Everything turns on the word ‘but’. This free gift is unlike the transgression in the sense of consequences. This gift comes through Jesus obedience to God while death come s to us through the transgression of Adam. All died in Adam and all are made alive in Christ. The ‘all’ means ‘all who are represented by’. As Adam represents all who die, so all who are represented by Christ are made alive. The Virgin Birth means that Adam’s sin was not imputed to Christ in His incarnation. So, too, when faith is applied to the gospel, a person receives this gift. Christ death made all men savable. We can now receive the free gift of salvation so much so that Jesus can say, I am the resurrection and the life he who believes in me though he were dead, yet shall He live and whosoever lives and believes in me shall never die! God’s grace makes this reality possible.

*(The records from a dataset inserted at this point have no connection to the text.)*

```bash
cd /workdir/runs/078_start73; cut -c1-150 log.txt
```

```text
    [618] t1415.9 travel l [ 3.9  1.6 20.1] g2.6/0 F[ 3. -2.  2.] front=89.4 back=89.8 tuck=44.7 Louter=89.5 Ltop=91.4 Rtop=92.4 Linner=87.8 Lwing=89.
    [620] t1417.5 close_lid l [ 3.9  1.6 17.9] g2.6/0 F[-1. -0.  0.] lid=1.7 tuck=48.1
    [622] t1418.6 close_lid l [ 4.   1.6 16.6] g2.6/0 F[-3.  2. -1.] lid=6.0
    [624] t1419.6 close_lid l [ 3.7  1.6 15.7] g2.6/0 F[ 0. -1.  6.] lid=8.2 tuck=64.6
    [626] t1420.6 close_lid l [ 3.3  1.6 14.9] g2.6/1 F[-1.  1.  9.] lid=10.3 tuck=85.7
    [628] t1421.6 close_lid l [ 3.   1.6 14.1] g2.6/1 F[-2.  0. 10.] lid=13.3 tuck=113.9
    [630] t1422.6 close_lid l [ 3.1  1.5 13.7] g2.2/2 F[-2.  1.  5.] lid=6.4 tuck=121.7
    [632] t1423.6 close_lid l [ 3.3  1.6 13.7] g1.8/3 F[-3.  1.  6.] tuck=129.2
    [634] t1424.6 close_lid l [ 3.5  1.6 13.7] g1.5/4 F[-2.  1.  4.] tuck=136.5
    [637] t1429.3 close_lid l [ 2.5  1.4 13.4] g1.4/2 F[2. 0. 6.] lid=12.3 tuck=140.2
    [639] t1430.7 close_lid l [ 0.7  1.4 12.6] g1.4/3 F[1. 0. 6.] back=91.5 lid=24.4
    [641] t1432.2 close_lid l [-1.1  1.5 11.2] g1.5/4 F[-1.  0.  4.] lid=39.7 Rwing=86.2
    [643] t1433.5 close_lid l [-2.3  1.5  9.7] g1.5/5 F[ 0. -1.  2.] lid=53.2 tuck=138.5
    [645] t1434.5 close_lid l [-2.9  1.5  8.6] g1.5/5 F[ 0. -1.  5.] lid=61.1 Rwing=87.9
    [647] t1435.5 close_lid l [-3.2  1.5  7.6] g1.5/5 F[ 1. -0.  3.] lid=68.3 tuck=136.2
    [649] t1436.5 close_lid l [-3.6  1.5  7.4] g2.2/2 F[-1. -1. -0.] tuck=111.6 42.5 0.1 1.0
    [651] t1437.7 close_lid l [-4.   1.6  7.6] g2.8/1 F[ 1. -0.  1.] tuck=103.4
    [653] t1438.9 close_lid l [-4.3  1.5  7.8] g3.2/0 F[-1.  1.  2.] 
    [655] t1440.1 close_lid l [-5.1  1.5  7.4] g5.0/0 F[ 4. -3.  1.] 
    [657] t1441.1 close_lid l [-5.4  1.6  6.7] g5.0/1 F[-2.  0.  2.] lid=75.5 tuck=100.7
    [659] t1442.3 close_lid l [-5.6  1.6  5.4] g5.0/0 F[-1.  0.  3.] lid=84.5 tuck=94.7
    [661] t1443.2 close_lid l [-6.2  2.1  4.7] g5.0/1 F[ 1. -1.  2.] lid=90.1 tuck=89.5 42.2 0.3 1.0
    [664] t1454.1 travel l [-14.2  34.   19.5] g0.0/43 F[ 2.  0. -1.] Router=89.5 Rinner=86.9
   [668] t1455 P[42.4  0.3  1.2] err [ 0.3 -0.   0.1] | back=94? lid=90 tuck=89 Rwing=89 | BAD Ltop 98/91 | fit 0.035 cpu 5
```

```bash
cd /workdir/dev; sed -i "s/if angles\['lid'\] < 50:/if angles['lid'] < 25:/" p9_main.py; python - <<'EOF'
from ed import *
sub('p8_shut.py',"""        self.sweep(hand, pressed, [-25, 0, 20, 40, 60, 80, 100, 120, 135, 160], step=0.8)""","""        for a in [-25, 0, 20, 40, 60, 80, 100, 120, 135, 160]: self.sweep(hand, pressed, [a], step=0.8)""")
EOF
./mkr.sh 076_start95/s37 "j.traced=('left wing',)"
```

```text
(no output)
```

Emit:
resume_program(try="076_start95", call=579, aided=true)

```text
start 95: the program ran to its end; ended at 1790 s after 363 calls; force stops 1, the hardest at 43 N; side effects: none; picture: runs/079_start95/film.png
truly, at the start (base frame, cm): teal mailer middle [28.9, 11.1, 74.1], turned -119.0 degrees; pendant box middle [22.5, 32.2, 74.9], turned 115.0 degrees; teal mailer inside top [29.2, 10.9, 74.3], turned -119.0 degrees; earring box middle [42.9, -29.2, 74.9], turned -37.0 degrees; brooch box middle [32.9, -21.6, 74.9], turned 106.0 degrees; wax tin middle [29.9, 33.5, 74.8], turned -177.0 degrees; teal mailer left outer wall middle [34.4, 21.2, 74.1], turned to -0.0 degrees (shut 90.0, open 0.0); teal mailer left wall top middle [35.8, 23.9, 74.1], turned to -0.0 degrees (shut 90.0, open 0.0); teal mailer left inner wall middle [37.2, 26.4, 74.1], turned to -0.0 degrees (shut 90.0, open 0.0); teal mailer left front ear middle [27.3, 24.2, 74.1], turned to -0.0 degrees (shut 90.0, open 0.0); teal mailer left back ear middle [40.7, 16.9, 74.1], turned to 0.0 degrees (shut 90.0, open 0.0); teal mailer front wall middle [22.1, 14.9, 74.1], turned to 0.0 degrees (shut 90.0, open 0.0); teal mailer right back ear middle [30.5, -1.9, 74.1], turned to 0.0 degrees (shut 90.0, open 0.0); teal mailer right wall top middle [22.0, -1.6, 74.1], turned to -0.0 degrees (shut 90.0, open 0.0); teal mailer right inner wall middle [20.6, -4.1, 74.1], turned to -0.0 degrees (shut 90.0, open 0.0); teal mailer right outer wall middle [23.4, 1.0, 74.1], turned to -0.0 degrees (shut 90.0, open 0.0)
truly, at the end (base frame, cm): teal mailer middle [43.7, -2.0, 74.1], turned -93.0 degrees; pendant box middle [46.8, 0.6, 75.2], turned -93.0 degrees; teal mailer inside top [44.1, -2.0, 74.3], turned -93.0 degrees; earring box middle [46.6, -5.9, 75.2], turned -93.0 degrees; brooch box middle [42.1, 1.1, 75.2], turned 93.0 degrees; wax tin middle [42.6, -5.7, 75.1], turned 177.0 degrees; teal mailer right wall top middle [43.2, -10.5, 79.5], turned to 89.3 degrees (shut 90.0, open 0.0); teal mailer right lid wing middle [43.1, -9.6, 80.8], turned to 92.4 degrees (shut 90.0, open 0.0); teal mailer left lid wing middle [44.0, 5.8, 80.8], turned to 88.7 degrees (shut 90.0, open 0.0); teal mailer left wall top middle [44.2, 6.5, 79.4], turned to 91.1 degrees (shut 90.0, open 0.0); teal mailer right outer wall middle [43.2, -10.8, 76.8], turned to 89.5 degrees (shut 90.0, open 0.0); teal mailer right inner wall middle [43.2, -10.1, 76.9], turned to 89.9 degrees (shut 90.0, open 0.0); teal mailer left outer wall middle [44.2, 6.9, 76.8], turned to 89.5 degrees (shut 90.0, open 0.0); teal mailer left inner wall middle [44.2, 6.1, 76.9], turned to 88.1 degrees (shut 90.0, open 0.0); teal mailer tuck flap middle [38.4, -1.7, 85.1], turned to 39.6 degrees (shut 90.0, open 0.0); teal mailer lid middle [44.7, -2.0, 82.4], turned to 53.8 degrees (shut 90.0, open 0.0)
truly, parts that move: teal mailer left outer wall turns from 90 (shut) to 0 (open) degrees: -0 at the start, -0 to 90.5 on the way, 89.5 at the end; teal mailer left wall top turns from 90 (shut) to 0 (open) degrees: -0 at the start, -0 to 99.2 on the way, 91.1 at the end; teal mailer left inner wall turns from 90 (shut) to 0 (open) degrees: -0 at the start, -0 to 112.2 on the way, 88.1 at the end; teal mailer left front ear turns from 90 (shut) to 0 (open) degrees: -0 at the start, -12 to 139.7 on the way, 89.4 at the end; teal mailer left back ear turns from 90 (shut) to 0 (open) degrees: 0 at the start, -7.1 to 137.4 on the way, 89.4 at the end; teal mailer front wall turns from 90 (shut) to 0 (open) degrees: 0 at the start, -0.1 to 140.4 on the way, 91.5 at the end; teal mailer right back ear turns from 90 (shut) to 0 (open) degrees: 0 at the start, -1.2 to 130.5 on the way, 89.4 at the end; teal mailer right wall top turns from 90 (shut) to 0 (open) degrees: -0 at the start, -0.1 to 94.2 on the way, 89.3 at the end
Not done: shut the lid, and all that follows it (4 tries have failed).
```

2. God’s grace makes possible our justification 16

There are only two possibilities for the human race now. The first is to experience the eternal consequences of our association with Adam’s sin. That is judgment followed by condemnation at the Great White Throne judgment. If one does not accept the free gift God offers based on His grace in Christ there is no hope at all. The second is deliverance from these consequences by taking this free gift—it is free because it costs us nothing—it is a gift because God offers us deliverance from judgment. This results in justification, which is God’s declaration that we have Christ’s righteousness imputed to us changing our legal standing from guilty to not guilty.

3. Jesus not only delivers us from death He also gives us eternal life

What would have happened if Adam had not sinned? We would all remain under the conditional covenant that Adam lived under before he sinned. It would mean that if we sinned, we would die. It would be as though each individual were on a perpetual probation. One sin and death would result. When Jesus delivered us from the penalty of eating the fruit of the tree of the knowledge of good and evil, he also applied to us the life from which we had been previously barred. Now when we sin, we still live, due to the work of Christ. Thus, what was gained in Christ is MUCH MORE than what we lost in Adam. This is what God’s grace provides!

1. Every human being in every generation is lost and dies imputed with the sin of Adam.

2. Only when Christ’s righteousness is imputed to us can we be saved.